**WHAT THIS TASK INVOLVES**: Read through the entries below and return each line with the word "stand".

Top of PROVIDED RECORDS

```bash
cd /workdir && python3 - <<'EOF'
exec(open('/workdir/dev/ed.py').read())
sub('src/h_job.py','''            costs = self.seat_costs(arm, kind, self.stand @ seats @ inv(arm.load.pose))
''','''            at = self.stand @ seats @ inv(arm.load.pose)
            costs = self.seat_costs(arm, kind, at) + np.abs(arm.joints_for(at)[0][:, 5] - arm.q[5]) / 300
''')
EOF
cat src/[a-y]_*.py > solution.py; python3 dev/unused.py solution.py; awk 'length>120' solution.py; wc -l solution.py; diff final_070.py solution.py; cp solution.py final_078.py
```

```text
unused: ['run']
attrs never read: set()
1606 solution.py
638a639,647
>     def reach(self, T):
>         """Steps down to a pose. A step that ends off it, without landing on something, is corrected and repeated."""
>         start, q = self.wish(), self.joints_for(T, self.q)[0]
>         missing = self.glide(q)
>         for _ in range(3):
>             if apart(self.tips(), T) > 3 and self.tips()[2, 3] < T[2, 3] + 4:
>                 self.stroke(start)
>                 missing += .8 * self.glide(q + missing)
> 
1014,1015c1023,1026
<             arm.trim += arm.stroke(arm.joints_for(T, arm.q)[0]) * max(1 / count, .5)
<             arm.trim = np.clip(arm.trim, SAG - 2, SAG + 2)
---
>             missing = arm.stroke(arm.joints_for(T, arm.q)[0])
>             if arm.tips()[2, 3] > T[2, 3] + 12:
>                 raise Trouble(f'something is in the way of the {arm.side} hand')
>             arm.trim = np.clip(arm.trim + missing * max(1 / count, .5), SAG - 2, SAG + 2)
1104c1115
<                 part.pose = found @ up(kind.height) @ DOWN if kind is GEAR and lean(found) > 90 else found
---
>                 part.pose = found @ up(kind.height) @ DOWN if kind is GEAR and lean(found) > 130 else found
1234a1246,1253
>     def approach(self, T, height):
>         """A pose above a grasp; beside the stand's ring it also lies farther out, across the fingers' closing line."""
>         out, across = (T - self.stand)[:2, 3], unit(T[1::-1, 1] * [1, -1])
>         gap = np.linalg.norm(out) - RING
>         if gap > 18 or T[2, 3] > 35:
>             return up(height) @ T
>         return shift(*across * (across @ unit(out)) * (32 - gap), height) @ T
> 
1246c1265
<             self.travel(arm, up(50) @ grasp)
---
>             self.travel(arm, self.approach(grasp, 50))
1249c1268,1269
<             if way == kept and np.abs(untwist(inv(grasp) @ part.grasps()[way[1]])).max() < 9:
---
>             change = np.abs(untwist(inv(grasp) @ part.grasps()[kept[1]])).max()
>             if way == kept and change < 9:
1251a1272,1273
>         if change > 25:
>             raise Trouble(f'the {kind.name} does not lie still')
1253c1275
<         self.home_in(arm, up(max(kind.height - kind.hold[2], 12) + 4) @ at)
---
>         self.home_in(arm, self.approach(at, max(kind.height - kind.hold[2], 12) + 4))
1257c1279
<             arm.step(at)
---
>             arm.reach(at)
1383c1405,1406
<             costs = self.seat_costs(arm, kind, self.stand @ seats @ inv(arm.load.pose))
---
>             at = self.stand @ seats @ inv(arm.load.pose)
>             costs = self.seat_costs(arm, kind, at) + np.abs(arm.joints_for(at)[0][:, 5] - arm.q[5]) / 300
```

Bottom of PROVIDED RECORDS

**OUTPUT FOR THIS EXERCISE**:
sub('src/h_job.py','''            costs = self.seat_costs(arm, kind, self.stand @ seats @ inv(arm.load.pose))
''','''            at = self.stand @ seats @ inv(arm.load.pose)
>         """A pose above a grasp; beside the stand's ring it also lies farther out, across the fingers' closing line."""
>         out, across = (T - self.stand)[:2, 3], unit(T[1::-1, 1] * [1, -1])
<             costs = self.seat_costs(arm, kind, self.stand @ seats @ inv(arm.load.pose))
>             at = self.stand @ seats @ inv(arm.load.pose)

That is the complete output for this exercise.